11. The RCR is of the view that further steps are needed to protect patients and that action is needed because:

(a)further technological advances are almost certain to enable the further and rapid growth in teleradiology/telemedicine;

(b)the prospects for multiple supplier delivery of radiology services in England under the changes envisaged by the Health and Social Care Act could well see much greater use of teleradiology; and

(c)patient care and protection could be compromised.

12. The RCR issued a statement in May 2012:

http://www.rcr.ac.uk/docs/newsroom/pdf/Telerad_PS_May2012.pdf and has written to the chief executives of all trusts or equivalent bodies in the NHS throughout the UK and to the chairs of the emerging clinical commissioning groups in England drawing to their attention this issue and recommending how they can minimise the risks to their patients.

13. We recommend as follows:

Short term

GMC:

(1)the GMC should ensure that those doctors who it registers and who are actively involved in providing or commissioning teleradiology services are aware of their duties in regard to telemedicine. This is set out in paragraphs 54 and 55 of the core GMC document Good Medical Practice (2) as follows:

54 Delegation involves asking a colleague to provide treatment or care on your behalf. Although you will not be accountable for the decisions and actions of those to whom you delegate, you will still be responsible for the overall management of the patient, and accountable for your decision to delegate. When you delegate care or treatment you must be satisfied that the person to whom you delegate has the qualifications, experience, knowledge and skills to provide the care or treatment involved. You must always pass on enough information about the patient and the treatment they need.

55 Referral involves transferring some or all of the responsibility for the patient’s care, usually temporarily and for a particular purpose, such as additional investigation, care or treatment that is outside your competence. You must be satisfied that any healthcare professional to whom you refer a patient is accountable to a statutory regulatory body or employed within a managed environment. If they are not, the transfer of care will be regarded as delegation, not referral. This means you remain responsible for the overall management of the patient, and accountable for your decision to delegate.

[Please note that words which are particularly important in this context have been emboldened]

The GMC publication Leadership and management for all doctors (3) also has relevant guidance as set out in paragraph 82:

82. If you are responsible for managing resources, or commissioning or delivering health services, you should have detailed knowledge of how management processes work and how they affect the delivery of patient care.

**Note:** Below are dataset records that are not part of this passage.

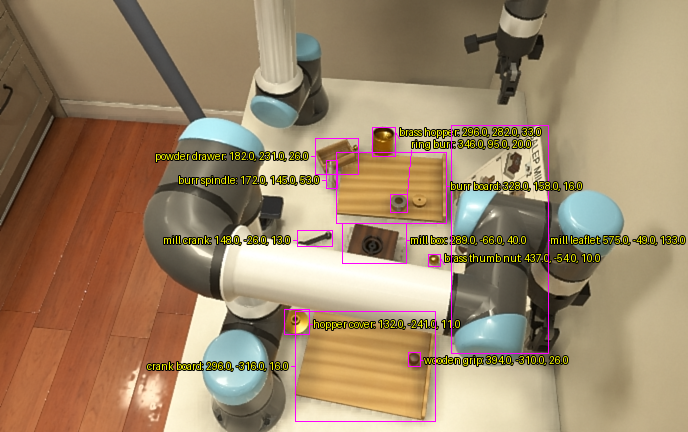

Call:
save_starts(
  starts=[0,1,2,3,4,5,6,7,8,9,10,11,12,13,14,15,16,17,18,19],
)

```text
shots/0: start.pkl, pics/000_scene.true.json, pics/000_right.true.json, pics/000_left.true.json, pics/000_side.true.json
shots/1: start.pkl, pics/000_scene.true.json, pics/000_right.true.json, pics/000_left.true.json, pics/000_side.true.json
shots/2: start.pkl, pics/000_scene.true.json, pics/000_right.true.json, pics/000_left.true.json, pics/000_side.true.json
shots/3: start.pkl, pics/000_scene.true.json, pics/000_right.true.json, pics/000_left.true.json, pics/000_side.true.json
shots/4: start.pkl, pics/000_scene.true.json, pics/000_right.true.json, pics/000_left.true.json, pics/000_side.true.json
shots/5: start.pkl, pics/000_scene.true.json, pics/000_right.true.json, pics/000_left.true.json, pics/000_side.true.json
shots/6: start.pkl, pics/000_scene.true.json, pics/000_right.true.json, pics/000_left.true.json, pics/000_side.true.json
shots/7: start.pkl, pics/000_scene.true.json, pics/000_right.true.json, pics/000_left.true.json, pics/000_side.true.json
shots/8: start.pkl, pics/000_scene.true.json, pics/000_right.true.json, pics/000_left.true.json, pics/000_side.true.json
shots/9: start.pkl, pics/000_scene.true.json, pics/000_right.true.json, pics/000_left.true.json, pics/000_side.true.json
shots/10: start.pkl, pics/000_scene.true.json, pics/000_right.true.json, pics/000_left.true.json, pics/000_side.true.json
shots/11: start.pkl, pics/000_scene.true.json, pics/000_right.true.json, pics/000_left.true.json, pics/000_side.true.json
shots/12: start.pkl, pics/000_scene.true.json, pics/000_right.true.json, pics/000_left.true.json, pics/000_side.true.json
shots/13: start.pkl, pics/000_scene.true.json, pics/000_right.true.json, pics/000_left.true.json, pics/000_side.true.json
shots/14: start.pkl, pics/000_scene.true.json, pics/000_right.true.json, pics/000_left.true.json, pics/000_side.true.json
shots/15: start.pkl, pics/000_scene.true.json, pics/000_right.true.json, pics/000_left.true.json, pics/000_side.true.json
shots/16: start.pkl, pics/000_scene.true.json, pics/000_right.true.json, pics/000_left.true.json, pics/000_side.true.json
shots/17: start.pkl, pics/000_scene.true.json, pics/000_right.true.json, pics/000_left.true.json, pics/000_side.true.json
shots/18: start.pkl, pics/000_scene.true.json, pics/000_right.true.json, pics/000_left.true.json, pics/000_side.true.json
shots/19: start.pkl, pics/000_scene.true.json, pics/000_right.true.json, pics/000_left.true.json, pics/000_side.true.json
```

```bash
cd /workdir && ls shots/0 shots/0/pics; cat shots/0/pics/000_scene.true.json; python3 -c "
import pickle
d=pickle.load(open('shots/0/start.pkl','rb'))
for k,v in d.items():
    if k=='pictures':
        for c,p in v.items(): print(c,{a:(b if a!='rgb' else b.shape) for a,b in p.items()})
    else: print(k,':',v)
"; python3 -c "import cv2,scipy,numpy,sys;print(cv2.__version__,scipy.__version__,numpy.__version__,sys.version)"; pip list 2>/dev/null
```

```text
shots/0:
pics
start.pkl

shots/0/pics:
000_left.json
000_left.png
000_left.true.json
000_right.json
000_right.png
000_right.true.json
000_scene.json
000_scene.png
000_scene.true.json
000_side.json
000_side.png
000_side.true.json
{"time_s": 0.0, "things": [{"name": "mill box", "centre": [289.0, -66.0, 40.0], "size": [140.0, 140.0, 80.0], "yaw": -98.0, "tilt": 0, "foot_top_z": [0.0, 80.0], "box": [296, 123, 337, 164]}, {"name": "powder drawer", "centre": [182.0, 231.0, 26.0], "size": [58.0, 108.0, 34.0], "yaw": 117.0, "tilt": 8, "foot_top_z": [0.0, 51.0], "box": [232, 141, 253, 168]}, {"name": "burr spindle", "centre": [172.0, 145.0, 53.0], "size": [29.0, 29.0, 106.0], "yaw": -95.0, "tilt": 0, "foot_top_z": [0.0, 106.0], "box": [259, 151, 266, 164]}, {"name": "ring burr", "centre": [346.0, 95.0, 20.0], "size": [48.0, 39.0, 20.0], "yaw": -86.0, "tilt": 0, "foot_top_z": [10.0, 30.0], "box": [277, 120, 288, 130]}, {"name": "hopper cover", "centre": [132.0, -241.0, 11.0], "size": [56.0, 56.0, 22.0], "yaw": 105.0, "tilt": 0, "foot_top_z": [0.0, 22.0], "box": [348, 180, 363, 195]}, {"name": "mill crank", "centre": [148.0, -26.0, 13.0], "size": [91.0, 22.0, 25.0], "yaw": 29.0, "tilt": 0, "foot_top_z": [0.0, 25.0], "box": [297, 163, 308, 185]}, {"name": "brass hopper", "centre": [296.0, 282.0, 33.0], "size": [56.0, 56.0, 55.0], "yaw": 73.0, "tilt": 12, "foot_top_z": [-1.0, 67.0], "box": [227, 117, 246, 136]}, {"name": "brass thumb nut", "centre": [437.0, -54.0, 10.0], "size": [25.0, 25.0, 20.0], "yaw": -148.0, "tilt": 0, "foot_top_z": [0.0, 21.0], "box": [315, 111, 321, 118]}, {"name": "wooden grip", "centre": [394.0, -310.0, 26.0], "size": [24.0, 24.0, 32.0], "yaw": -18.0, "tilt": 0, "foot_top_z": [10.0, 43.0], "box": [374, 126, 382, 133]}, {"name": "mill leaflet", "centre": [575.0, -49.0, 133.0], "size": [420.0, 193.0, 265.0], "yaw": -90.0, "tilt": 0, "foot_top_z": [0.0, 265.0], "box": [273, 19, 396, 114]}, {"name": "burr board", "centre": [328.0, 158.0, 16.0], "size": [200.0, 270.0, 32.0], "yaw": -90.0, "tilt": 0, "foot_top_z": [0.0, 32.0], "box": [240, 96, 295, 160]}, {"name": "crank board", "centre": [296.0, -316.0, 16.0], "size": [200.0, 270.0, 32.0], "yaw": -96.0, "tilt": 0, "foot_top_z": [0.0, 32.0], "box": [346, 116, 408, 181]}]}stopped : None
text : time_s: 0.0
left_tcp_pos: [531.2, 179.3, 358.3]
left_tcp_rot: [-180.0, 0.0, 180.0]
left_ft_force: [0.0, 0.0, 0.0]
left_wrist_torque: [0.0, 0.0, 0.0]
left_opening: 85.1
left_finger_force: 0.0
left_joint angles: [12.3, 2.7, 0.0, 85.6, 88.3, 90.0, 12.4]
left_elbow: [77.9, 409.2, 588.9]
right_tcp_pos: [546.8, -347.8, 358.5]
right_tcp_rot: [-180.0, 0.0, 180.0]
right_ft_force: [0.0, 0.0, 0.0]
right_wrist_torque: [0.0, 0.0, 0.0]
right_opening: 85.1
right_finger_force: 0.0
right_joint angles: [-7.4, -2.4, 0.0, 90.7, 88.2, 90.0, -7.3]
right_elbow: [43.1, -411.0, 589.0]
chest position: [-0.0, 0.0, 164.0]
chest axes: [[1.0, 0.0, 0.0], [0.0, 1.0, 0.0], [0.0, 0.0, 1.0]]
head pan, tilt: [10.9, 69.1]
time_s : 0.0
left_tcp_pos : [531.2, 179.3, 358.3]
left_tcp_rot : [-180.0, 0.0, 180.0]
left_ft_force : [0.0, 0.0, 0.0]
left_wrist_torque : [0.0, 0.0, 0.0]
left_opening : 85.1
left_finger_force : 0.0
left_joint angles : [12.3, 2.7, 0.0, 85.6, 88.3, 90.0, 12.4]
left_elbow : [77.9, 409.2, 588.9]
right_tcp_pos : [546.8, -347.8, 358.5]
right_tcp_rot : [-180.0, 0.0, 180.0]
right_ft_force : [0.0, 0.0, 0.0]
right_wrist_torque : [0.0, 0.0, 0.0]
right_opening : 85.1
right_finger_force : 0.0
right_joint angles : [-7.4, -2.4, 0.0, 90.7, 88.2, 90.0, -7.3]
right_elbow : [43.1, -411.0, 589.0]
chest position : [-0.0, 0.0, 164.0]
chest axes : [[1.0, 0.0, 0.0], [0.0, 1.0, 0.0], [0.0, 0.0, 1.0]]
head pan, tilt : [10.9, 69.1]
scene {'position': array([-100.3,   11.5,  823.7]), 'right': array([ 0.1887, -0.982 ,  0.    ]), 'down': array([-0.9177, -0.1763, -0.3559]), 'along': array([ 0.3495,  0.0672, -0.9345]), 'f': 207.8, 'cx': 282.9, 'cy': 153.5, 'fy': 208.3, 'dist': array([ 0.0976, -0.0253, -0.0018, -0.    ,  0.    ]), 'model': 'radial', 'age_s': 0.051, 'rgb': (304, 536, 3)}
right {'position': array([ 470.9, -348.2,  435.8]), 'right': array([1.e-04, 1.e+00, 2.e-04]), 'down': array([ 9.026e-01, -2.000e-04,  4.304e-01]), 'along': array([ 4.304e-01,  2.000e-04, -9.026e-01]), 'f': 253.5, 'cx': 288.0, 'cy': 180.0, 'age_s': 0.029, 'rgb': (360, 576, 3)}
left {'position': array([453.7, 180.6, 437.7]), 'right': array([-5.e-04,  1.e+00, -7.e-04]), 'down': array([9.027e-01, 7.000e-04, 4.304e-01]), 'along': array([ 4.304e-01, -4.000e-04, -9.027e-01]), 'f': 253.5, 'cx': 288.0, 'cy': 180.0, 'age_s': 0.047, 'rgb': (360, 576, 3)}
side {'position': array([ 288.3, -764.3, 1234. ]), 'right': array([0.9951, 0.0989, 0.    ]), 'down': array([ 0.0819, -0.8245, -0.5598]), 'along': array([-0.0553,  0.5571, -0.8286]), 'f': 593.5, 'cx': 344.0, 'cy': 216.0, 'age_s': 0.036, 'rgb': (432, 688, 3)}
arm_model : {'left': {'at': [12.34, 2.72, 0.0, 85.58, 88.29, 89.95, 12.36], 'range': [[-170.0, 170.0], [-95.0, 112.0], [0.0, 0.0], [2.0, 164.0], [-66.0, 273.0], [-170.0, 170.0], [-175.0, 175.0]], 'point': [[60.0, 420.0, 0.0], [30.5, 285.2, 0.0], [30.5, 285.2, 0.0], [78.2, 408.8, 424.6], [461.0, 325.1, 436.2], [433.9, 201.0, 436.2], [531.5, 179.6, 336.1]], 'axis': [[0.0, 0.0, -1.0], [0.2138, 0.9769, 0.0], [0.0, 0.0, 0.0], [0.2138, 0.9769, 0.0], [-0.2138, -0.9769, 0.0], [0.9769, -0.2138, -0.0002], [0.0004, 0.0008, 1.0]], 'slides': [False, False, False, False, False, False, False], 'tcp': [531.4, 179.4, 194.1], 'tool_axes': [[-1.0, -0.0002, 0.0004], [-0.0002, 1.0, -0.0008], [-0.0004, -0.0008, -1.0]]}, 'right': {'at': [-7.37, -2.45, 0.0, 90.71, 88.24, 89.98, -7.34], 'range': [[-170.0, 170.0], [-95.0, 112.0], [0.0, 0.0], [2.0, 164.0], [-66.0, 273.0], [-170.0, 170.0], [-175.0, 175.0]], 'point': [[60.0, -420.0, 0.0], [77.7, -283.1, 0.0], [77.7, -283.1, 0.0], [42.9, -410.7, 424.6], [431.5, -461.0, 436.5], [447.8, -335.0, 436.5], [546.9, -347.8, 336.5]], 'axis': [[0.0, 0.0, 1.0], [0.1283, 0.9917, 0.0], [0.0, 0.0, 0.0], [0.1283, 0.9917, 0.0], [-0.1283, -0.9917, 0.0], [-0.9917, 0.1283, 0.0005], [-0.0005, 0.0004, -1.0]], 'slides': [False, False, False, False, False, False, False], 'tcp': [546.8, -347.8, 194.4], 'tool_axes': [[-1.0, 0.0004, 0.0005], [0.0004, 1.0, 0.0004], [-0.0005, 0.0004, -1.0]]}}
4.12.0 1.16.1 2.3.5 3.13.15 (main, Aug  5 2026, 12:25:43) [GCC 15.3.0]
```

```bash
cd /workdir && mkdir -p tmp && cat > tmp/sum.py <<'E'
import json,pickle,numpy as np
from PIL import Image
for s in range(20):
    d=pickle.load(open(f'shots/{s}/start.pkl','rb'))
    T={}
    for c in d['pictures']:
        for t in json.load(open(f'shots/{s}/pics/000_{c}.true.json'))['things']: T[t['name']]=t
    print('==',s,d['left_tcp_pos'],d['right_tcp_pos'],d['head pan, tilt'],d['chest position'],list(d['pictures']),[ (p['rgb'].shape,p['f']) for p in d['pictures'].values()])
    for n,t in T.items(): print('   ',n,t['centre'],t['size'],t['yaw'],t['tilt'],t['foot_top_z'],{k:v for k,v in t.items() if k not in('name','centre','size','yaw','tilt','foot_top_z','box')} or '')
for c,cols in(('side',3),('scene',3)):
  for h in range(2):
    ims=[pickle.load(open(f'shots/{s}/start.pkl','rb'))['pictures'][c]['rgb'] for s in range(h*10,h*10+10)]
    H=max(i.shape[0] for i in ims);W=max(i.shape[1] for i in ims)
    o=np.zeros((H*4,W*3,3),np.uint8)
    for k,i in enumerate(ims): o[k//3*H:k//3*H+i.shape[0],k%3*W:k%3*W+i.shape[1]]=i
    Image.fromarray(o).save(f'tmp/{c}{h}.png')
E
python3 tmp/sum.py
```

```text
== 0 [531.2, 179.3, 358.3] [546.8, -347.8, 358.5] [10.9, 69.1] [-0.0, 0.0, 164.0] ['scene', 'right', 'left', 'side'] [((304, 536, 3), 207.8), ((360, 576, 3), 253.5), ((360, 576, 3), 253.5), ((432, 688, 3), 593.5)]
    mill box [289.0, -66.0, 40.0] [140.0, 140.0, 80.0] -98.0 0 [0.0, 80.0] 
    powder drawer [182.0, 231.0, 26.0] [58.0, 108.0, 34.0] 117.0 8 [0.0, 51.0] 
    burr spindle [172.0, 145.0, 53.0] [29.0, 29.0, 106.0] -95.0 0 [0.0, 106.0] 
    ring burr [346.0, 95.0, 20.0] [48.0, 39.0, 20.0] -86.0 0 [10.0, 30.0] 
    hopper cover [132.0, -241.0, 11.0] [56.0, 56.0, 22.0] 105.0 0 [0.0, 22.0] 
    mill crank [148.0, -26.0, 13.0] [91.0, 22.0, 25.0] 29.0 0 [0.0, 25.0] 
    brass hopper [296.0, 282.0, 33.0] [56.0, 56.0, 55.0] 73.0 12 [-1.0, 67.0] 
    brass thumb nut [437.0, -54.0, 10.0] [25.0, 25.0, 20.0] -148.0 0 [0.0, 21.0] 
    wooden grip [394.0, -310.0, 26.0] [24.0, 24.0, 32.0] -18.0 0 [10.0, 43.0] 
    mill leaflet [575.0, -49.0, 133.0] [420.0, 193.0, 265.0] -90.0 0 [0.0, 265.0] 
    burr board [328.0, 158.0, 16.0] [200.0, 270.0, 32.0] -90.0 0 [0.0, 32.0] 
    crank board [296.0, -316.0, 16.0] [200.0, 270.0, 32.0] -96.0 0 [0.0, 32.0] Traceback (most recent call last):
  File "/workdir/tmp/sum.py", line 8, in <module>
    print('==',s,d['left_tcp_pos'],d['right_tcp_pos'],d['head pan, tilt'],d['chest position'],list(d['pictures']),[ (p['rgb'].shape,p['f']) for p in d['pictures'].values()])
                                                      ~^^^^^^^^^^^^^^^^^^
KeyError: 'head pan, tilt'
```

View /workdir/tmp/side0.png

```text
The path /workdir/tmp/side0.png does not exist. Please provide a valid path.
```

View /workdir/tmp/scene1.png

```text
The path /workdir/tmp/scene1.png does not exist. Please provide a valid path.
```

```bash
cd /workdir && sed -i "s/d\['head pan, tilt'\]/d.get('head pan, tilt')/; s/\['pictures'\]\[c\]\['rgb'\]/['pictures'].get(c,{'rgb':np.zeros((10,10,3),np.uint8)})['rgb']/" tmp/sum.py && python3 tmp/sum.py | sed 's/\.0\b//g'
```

(2)the next edition of Good Medical Practice (GMP) (2) and any related guidance issued by the GMC should state that patients who are being cared for in the UK should be able to rely on the same standards of and requirements for regulation by a doctor, irrespective of whether that doctor is located within or outside the UK. All doctors involved in the care of UK patients should also be subject to the same requirements for the regular review of their practice. We have made this point fully in our comments in response to the GMC’s consultation on GMP.

CQC—The CQC should require any doctor providing medical services to patients in England to hold a licence to practise with the GMC as a contractual condition. The appropriate regulatory bodies in the other three home countries should do likewise.

GMC and CQC should, as a matter of urgency, enter into a joint statement along similar lines to those the GMC has entered into with equivalent system regulators in other UK countries. The same approach to regulation should apply across the whole of the UK in the interests of patients.

Longer term

The Department of Health acting across the whole UK should enable the GMC to regulate all doctors who practise on UK patients through legislative change.